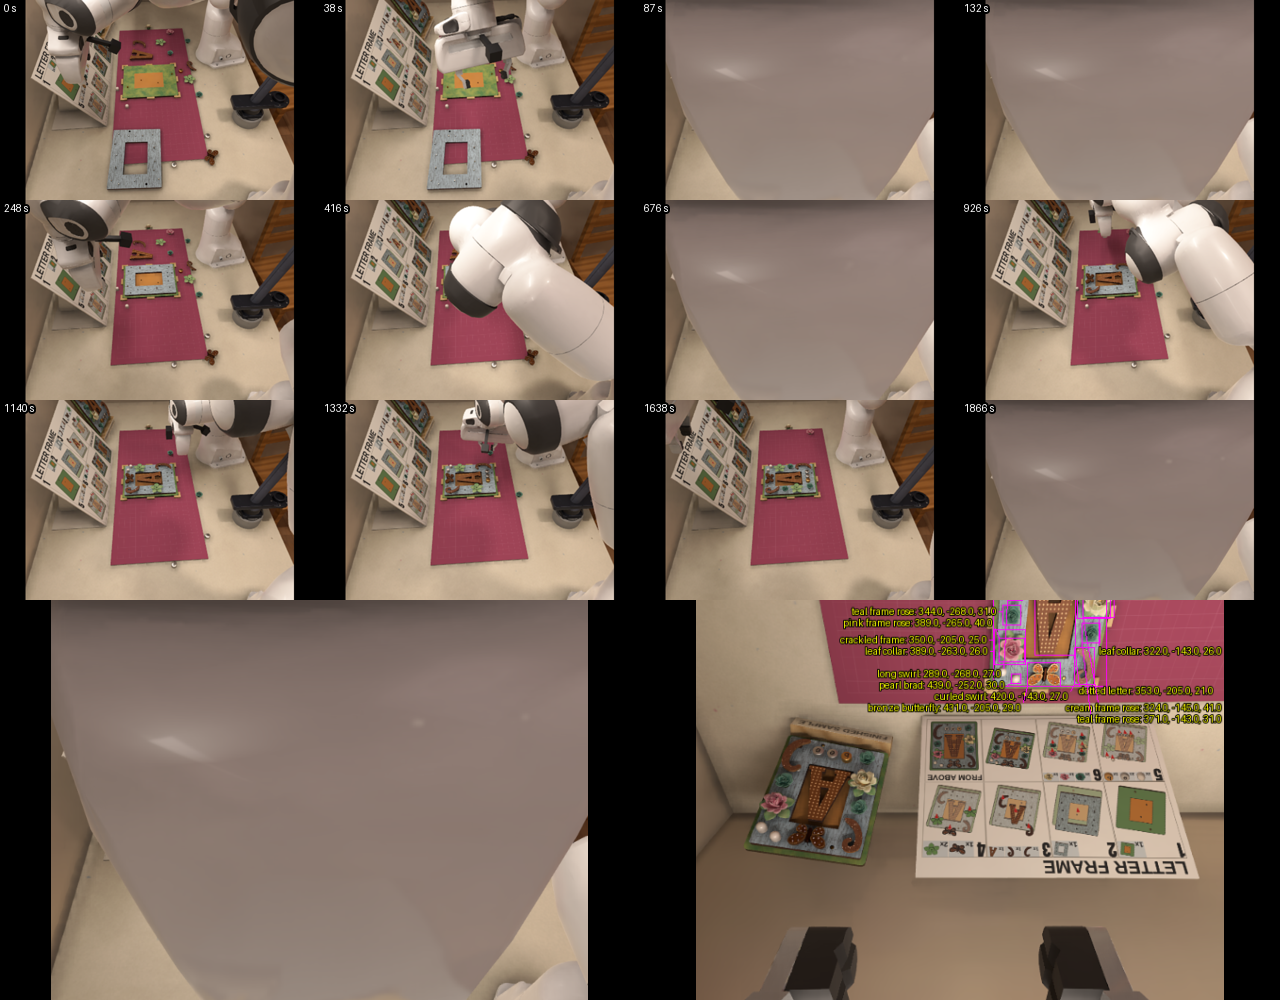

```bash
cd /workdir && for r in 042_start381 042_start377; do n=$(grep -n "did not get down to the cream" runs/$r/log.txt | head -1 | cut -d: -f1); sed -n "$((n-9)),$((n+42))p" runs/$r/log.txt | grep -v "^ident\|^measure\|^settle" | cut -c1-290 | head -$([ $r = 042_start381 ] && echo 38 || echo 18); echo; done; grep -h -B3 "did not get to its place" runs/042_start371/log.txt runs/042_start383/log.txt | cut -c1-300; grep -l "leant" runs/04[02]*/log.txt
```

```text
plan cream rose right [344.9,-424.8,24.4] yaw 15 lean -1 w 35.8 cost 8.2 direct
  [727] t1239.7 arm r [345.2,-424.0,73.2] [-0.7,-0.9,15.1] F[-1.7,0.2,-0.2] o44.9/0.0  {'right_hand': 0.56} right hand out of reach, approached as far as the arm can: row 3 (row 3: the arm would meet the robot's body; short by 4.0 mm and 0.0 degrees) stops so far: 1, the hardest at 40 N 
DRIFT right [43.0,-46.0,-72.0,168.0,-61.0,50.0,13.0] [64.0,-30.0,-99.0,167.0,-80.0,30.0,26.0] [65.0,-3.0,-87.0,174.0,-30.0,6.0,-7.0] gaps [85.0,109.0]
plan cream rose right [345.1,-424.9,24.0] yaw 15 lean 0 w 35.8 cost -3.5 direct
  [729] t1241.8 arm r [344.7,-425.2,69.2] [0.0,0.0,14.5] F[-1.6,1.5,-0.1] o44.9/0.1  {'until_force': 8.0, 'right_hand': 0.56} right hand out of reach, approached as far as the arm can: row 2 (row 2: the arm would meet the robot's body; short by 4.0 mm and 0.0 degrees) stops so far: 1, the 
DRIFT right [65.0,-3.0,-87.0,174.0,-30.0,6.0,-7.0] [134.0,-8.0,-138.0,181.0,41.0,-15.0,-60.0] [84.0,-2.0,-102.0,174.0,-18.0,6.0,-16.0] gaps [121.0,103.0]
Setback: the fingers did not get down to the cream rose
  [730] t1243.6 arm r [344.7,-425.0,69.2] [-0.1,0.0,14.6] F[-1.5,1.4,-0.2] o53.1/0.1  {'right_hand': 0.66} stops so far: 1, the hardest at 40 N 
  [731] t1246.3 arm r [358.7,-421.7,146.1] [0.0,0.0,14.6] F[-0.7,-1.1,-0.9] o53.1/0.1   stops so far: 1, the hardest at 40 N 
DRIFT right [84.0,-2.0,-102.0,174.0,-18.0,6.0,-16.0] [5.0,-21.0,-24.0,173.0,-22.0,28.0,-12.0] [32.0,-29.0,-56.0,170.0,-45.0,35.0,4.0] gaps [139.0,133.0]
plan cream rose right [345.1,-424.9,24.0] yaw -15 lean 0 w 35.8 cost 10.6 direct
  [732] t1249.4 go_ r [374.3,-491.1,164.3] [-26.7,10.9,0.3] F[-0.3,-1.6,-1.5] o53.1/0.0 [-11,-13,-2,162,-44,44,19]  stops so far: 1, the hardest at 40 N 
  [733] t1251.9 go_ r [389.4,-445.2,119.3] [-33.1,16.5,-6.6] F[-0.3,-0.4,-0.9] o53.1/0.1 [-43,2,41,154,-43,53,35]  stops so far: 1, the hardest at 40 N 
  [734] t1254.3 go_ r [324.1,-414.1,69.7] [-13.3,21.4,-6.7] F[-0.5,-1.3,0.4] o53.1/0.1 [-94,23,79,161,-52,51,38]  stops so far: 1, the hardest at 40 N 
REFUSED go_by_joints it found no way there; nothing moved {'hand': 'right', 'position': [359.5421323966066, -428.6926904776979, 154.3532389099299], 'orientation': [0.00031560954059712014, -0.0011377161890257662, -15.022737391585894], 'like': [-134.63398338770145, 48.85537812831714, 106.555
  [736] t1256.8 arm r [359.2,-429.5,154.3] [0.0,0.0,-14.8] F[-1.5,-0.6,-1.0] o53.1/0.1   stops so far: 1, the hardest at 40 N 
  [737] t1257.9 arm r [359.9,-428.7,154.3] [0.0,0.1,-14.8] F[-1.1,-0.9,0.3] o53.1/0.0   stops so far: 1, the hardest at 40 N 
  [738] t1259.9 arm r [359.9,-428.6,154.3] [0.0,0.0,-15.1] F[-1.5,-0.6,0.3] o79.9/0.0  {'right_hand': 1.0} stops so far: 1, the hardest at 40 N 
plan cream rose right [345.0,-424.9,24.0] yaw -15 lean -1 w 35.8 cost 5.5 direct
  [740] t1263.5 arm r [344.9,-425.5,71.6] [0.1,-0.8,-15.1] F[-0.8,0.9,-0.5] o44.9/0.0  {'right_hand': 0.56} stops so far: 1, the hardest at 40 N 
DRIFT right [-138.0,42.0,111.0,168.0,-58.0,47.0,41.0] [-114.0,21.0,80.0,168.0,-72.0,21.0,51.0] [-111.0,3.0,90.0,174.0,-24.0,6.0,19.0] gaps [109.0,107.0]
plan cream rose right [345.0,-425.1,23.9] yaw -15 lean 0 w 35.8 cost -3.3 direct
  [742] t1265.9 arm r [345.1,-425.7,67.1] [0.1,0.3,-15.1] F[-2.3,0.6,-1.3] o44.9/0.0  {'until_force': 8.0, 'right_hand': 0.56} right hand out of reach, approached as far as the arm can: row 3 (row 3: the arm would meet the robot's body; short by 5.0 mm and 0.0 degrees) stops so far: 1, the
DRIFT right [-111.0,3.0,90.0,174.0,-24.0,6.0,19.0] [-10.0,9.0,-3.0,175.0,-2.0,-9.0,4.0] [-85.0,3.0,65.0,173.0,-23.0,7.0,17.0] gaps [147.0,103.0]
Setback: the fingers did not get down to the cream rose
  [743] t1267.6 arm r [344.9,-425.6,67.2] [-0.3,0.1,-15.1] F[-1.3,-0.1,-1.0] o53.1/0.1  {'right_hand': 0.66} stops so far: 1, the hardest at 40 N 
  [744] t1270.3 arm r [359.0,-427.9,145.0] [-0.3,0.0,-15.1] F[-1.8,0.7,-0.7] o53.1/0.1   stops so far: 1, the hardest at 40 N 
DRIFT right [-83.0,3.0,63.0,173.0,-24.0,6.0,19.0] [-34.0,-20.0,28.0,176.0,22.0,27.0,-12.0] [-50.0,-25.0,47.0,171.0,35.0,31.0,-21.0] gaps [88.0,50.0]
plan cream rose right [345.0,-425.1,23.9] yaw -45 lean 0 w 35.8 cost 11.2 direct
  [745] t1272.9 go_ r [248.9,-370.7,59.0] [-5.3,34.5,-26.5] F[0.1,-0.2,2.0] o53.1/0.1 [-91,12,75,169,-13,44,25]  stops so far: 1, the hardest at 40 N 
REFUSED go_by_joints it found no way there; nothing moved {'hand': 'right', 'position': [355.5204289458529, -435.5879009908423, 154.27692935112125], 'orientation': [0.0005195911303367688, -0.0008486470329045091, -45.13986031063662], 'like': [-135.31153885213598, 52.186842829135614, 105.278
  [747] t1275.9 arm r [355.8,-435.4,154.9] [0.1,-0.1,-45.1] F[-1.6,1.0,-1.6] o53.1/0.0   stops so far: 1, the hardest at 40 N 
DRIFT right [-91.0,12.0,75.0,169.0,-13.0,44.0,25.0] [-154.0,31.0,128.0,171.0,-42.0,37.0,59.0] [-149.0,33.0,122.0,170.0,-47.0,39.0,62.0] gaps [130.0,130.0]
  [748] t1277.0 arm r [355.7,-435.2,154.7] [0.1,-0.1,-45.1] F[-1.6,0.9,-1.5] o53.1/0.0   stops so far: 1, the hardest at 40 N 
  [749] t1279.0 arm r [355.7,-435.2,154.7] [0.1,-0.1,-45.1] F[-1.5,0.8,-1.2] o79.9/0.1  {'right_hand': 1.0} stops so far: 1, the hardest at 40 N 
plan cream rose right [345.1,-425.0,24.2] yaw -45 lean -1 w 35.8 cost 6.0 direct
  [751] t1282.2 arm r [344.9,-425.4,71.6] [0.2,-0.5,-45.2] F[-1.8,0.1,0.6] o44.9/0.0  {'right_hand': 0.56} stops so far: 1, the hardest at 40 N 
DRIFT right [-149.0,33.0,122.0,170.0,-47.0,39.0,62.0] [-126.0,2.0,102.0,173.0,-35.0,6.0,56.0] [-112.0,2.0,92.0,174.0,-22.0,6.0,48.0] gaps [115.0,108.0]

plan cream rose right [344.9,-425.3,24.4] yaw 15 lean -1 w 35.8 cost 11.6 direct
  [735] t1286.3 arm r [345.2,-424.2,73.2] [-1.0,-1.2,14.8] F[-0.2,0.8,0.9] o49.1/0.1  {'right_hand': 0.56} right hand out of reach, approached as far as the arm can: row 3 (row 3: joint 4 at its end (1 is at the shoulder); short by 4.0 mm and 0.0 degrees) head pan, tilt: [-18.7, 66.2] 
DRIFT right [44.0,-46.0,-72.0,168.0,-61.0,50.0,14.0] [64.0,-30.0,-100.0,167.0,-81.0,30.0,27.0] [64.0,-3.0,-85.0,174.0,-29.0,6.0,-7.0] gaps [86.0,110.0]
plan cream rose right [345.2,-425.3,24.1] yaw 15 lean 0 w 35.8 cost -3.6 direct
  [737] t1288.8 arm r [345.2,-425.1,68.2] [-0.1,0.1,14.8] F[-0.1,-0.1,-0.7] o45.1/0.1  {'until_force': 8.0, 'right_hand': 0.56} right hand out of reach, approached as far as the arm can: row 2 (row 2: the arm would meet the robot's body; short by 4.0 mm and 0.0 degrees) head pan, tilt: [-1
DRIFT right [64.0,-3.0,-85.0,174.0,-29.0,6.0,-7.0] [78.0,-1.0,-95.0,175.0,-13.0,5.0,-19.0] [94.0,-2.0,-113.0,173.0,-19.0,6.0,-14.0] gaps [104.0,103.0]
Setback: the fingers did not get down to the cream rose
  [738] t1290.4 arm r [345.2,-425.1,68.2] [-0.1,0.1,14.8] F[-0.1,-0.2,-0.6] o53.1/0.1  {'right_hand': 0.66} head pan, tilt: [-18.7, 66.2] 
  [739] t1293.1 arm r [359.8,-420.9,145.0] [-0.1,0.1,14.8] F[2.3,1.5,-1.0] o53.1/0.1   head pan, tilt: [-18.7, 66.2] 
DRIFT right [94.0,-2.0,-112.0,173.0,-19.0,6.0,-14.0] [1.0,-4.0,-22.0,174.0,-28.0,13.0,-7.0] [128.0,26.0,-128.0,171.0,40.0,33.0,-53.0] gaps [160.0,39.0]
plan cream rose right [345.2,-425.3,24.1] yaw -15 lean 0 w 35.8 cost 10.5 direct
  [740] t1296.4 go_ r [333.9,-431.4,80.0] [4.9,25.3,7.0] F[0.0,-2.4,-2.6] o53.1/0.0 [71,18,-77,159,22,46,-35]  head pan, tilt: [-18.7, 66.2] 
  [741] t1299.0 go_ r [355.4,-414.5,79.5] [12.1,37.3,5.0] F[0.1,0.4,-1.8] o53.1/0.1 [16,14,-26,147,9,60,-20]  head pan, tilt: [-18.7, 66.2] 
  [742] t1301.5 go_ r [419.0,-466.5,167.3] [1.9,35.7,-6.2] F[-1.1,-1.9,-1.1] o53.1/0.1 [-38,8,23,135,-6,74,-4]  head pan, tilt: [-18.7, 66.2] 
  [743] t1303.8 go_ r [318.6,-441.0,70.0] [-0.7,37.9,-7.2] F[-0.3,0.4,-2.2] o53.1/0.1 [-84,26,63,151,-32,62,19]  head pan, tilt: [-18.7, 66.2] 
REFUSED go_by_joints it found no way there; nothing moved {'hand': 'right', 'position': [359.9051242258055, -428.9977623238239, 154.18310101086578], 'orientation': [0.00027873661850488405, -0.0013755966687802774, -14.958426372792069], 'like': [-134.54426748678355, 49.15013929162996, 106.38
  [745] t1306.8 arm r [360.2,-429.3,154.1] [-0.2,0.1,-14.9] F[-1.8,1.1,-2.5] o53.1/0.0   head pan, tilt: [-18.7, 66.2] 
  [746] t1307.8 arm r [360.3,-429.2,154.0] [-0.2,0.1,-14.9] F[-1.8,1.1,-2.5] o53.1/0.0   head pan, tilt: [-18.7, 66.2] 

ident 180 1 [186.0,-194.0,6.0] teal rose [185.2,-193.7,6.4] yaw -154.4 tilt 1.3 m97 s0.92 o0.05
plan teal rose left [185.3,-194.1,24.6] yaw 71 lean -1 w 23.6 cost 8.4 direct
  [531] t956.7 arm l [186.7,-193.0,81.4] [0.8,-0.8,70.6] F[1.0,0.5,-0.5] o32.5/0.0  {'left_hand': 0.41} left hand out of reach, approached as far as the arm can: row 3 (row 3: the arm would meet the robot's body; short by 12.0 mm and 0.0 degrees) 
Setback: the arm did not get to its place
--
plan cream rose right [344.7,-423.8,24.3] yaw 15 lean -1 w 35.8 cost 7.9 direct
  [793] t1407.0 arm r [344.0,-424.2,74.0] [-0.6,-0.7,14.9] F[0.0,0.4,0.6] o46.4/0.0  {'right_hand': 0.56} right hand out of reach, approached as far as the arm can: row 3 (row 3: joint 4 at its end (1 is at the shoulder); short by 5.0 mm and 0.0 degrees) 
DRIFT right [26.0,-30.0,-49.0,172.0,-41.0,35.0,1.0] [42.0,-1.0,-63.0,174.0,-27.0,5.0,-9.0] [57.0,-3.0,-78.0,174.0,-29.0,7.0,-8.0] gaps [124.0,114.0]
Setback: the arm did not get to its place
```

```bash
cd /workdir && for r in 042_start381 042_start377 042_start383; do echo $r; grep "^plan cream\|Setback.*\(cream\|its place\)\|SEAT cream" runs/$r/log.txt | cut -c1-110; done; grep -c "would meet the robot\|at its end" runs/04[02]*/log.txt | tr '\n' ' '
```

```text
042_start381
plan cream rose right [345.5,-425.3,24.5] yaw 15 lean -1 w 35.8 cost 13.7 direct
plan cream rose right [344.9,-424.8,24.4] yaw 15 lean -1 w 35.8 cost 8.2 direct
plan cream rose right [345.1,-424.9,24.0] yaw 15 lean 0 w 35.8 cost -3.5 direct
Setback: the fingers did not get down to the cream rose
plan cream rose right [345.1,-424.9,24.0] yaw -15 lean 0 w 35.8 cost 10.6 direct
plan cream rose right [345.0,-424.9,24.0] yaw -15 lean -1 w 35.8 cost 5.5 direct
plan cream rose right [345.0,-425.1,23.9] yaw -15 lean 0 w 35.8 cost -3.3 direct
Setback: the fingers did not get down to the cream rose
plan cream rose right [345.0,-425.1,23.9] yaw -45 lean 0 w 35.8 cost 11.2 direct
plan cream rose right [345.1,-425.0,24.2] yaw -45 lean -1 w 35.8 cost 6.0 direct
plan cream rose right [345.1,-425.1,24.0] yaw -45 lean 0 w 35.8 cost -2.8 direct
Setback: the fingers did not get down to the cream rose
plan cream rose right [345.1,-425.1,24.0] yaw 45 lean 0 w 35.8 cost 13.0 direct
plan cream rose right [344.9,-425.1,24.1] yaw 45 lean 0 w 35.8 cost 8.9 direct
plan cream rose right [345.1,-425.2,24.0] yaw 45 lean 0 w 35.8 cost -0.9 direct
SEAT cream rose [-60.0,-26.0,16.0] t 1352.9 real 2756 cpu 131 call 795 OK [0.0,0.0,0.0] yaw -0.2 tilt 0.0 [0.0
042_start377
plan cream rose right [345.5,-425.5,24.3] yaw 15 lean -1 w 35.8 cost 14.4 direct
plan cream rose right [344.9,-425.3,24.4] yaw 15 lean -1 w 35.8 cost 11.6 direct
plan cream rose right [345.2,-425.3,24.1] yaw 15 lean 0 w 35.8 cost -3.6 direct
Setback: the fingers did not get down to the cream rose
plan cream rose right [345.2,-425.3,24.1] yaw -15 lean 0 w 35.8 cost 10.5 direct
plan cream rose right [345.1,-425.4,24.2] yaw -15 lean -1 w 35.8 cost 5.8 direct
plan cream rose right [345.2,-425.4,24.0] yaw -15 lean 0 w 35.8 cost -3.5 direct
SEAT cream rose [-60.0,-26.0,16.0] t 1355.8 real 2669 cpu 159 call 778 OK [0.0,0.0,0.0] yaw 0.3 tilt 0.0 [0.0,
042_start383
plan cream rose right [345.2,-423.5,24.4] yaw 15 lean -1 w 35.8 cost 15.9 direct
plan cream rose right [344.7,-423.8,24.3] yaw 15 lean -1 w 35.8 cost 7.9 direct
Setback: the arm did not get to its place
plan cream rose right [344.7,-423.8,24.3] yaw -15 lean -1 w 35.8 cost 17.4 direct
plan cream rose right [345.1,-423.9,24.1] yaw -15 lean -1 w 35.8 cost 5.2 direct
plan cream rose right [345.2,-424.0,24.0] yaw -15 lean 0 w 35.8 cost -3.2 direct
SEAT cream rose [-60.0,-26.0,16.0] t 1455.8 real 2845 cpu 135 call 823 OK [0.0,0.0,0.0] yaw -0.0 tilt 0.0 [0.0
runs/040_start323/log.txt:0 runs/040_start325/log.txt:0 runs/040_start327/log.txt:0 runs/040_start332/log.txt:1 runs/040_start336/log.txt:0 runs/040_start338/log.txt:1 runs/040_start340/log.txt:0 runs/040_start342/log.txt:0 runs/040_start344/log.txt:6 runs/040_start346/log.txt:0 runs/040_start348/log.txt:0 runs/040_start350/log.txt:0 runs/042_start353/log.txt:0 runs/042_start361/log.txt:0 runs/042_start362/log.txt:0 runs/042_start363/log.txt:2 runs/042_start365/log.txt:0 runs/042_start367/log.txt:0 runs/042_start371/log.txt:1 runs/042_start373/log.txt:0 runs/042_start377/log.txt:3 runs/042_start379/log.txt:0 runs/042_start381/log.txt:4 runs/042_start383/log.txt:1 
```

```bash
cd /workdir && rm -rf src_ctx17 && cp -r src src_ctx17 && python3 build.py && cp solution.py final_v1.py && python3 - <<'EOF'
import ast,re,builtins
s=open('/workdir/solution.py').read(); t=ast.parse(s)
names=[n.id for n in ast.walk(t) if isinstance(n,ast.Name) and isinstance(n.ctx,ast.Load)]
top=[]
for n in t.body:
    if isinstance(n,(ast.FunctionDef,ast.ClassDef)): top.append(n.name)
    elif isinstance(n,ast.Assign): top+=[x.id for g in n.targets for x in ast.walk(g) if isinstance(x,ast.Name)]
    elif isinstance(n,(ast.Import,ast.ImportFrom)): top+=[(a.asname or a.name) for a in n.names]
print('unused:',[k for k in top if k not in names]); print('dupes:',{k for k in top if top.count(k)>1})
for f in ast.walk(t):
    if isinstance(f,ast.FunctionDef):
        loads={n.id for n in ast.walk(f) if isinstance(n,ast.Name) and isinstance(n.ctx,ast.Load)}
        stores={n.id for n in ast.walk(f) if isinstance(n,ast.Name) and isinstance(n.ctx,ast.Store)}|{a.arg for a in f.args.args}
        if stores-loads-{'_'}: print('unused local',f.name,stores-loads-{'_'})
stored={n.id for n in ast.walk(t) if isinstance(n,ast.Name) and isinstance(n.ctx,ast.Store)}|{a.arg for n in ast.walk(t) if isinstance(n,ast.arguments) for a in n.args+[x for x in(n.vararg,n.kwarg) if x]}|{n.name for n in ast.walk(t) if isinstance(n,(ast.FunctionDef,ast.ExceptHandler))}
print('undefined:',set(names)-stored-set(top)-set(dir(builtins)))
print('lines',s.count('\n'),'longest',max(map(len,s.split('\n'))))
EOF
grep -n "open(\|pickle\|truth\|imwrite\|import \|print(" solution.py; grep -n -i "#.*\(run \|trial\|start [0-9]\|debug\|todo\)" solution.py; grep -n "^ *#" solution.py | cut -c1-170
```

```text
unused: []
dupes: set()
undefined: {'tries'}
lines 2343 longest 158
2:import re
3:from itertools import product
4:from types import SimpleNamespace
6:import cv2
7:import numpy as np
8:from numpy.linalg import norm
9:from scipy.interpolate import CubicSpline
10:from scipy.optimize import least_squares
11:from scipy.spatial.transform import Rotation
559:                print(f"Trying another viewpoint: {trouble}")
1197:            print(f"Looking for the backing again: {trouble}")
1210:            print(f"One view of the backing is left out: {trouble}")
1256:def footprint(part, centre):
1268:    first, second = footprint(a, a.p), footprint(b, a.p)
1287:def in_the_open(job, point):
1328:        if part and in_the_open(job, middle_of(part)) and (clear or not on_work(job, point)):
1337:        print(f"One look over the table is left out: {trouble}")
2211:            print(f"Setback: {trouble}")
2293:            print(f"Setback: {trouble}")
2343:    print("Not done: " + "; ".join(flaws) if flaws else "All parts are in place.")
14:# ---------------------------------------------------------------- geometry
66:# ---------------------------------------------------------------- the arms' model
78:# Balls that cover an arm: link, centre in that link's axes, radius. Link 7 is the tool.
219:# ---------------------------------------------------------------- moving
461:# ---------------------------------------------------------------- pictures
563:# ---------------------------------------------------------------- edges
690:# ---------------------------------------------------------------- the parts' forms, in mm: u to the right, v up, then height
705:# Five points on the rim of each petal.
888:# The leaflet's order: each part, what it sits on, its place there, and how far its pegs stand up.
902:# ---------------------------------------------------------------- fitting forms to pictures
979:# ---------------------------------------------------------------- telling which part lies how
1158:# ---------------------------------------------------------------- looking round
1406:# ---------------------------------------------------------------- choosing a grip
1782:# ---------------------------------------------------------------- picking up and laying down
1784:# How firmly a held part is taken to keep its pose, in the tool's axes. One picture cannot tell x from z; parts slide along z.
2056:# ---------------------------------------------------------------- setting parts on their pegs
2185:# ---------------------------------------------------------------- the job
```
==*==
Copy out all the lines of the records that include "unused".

print('unused:',[k for k in top if k not in names]); print('dupes:',{k for k in top if top.count(k)>1})
        if stores-loads-{'_'}: print('unused local',f.name,stores-loads-{'_'})
unused: []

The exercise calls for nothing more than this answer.